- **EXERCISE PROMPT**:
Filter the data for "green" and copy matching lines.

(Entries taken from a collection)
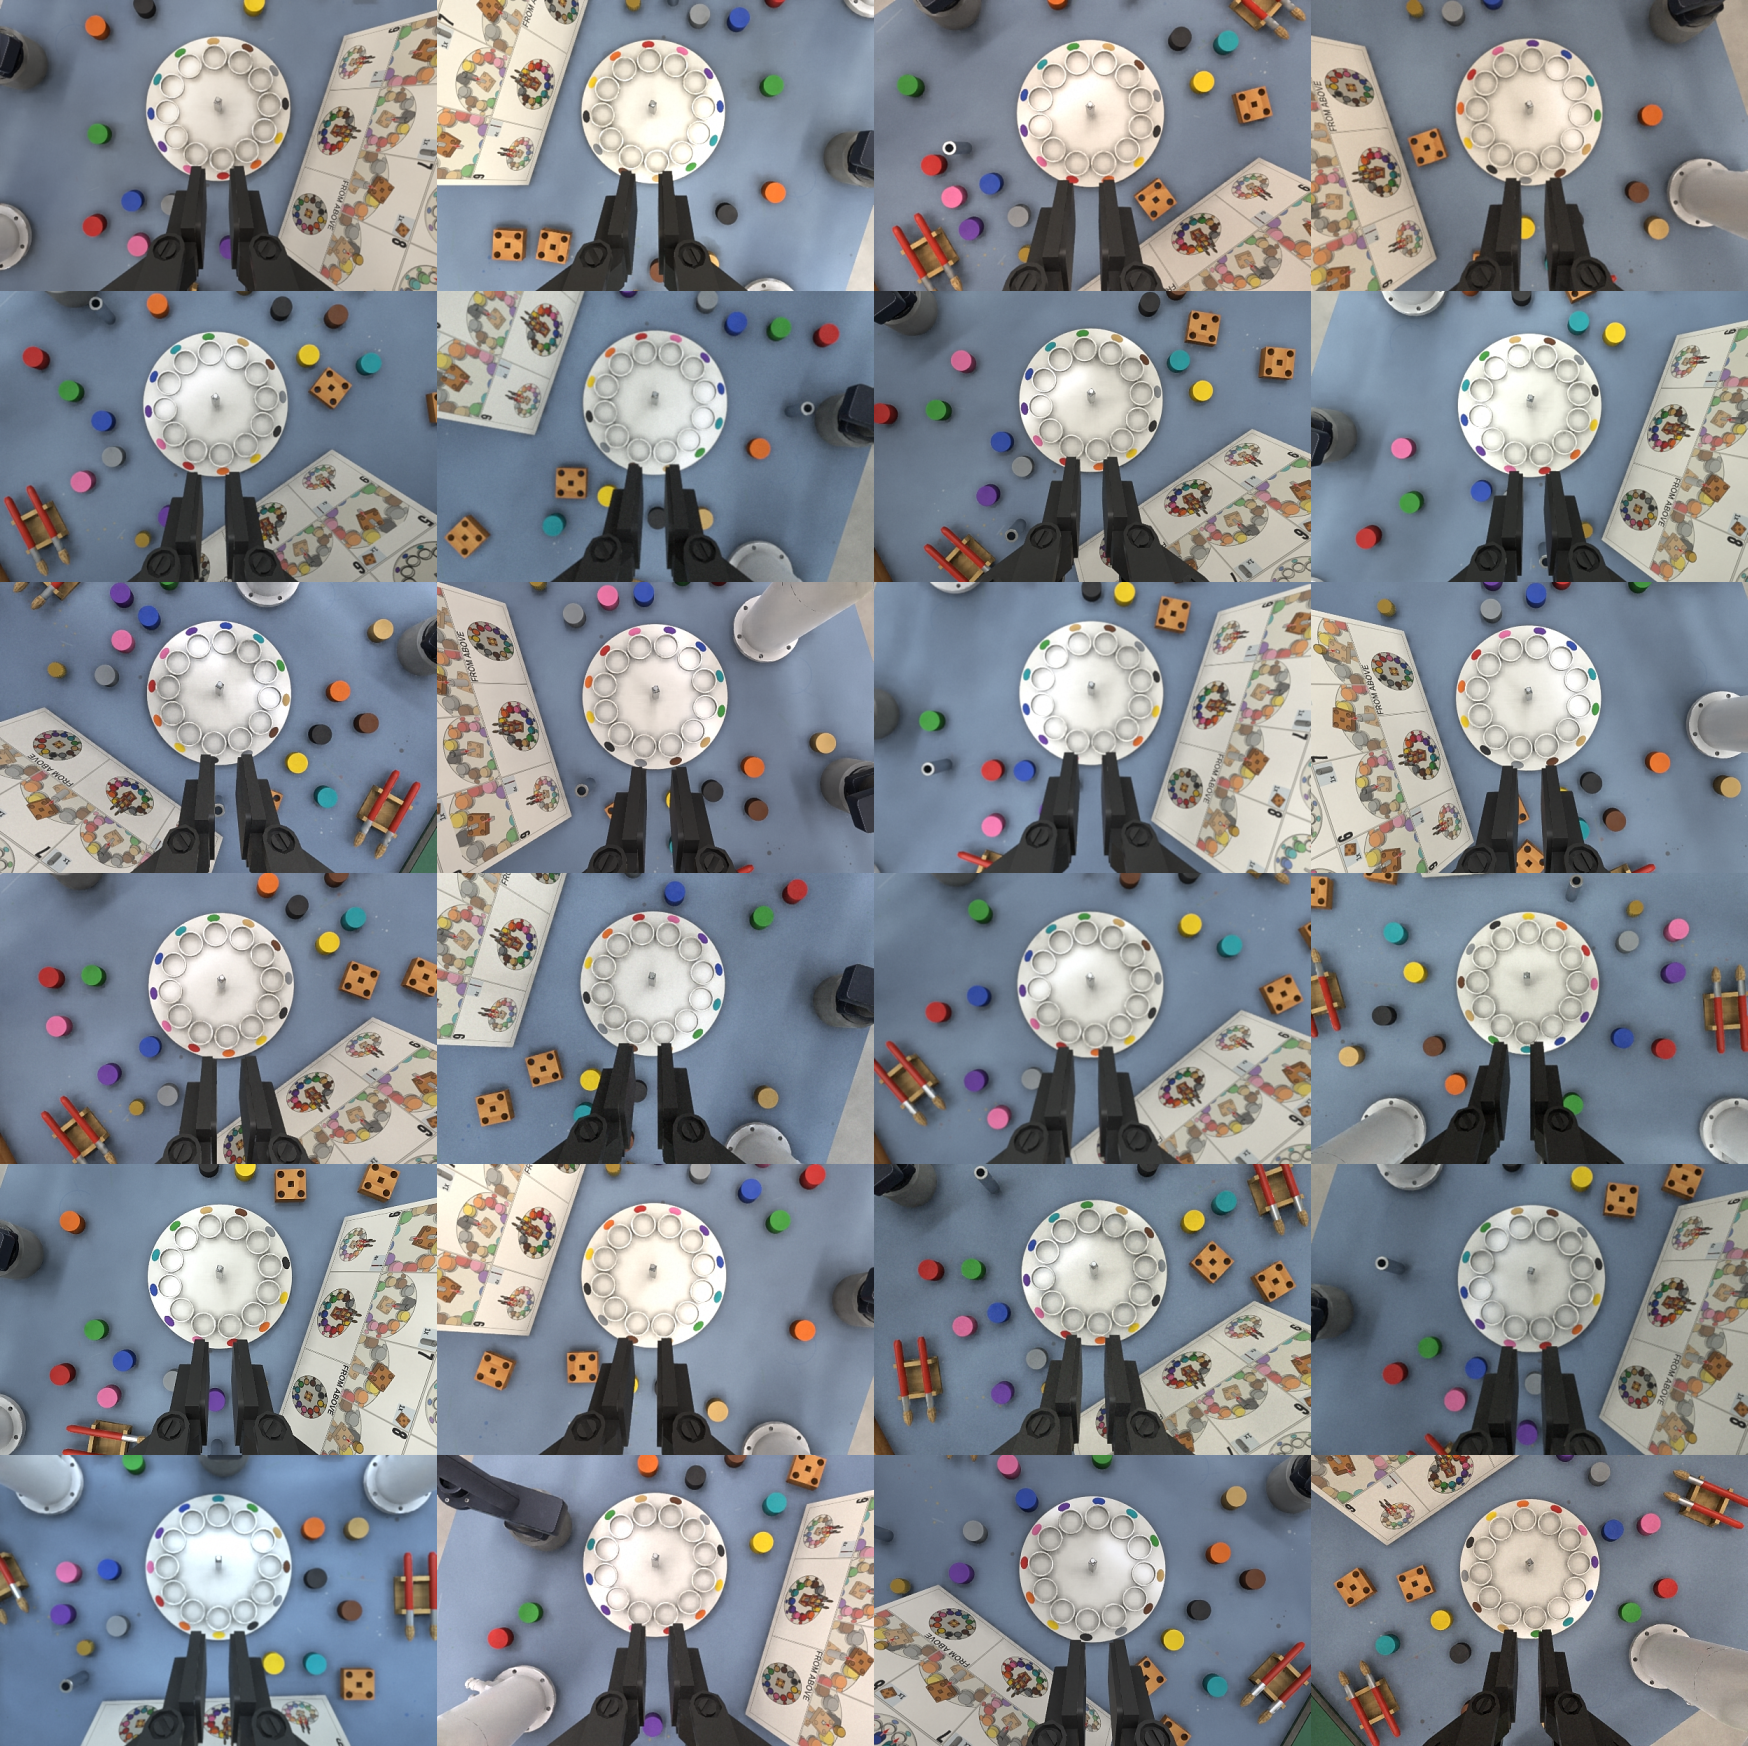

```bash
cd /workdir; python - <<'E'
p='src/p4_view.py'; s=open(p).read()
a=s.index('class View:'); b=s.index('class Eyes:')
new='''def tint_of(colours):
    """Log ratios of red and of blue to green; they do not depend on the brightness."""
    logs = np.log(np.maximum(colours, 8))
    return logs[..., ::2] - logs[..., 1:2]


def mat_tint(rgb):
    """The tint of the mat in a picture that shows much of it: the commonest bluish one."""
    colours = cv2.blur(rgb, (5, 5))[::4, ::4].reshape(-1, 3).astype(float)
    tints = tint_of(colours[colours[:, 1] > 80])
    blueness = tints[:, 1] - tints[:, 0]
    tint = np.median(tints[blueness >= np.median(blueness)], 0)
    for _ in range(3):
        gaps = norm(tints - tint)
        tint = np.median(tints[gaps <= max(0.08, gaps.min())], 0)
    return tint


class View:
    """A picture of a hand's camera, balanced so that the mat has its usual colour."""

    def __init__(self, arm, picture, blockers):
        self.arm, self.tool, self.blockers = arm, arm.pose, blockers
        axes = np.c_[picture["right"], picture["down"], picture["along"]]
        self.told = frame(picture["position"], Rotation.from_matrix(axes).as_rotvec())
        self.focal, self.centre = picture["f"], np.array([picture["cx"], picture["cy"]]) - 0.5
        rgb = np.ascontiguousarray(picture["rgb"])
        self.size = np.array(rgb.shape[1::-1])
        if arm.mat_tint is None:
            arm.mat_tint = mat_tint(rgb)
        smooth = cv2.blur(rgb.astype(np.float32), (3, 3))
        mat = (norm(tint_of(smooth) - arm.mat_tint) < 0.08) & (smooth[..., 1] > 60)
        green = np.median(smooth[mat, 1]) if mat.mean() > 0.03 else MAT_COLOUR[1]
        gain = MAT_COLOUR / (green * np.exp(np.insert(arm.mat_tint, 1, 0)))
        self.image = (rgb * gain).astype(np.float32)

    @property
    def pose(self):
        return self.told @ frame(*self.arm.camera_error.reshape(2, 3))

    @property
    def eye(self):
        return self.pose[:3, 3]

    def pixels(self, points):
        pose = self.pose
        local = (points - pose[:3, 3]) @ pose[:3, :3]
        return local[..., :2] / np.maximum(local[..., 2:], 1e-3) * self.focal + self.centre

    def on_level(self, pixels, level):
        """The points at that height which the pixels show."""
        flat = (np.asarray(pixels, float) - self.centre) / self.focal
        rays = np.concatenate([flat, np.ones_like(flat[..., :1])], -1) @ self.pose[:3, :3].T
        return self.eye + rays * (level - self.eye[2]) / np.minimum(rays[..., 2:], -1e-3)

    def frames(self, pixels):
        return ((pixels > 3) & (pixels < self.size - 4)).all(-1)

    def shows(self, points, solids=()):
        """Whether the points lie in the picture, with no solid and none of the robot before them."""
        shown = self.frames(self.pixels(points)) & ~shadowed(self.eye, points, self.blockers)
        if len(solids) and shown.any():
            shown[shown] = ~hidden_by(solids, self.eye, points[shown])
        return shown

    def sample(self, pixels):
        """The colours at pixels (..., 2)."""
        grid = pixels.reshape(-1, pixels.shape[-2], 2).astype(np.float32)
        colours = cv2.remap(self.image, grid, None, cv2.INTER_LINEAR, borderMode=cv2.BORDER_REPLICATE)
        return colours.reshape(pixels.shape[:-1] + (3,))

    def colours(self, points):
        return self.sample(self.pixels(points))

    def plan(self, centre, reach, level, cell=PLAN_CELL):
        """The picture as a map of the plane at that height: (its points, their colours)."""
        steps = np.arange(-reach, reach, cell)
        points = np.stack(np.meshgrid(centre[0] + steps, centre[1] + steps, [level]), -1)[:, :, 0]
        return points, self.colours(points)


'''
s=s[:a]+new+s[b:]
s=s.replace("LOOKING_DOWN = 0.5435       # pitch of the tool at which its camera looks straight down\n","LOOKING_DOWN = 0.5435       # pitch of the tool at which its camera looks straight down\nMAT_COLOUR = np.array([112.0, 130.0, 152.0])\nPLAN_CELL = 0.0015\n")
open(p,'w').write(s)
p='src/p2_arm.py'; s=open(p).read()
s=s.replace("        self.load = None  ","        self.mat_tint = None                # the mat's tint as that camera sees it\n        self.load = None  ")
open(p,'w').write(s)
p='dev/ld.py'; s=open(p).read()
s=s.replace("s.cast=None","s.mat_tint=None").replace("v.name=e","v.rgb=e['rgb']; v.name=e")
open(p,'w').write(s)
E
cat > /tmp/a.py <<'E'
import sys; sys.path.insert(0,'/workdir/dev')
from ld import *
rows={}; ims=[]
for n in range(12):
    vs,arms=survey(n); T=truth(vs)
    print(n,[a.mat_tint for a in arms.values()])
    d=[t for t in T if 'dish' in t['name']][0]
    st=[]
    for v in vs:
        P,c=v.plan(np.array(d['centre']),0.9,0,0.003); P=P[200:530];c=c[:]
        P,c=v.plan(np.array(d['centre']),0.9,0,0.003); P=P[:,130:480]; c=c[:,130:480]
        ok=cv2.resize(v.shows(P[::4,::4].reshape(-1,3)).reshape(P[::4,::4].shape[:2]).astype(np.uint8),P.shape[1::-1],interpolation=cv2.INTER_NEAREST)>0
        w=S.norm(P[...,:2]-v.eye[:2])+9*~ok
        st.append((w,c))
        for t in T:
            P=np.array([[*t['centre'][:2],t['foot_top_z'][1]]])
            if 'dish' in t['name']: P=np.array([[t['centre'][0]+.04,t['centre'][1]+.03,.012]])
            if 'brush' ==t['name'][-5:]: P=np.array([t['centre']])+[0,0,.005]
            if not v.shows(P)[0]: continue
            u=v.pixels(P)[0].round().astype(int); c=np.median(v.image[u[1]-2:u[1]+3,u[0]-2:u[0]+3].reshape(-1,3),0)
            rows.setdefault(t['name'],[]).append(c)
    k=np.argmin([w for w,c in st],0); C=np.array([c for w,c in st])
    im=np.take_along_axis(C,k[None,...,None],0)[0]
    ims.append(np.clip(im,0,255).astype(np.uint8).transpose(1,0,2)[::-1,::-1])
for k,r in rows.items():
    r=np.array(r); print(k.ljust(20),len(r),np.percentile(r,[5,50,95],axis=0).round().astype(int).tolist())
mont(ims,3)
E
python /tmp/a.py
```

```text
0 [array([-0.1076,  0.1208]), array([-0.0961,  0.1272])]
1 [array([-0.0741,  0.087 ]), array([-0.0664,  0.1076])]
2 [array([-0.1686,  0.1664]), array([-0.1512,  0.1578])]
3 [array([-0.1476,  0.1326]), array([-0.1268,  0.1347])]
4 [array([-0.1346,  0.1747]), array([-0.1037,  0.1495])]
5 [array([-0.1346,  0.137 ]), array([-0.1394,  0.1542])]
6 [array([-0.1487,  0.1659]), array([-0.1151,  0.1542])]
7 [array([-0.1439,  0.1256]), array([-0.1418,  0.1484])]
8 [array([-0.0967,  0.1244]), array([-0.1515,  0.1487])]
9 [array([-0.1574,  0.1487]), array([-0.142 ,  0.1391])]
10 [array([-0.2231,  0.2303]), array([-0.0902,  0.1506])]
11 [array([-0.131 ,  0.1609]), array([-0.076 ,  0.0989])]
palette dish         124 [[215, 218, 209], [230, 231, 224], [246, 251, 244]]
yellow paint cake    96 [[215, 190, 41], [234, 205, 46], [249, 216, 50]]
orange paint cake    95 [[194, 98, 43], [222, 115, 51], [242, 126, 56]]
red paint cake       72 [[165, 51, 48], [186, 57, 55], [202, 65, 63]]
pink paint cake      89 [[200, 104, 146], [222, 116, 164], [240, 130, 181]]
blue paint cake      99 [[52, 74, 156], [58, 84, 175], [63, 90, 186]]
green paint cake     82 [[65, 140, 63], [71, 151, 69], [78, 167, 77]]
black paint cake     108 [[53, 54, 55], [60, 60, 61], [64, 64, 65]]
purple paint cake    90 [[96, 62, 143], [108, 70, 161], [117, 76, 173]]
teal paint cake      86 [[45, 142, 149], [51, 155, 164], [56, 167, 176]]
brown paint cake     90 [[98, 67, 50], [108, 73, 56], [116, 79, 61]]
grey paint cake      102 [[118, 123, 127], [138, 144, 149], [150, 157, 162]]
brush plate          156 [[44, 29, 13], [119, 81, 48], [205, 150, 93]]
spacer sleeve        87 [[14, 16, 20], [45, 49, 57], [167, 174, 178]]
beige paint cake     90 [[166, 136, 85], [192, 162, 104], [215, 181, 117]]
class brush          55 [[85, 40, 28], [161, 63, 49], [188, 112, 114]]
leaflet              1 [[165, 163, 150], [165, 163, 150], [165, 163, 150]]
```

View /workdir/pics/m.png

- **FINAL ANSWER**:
    """Log ratios of red and of blue to green; they do not depend on the brightness."""
        green = np.median(smooth[mat, 1]) if mat.mean() > 0.03 else MAT_COLOUR[1]
        gain = MAT_COLOUR / (green * np.exp(np.insert(arm.mat_tint, 1, 0)))
green paint cake     82 [[65, 140, 63], [71, 151, 69], [78, 167, 77]]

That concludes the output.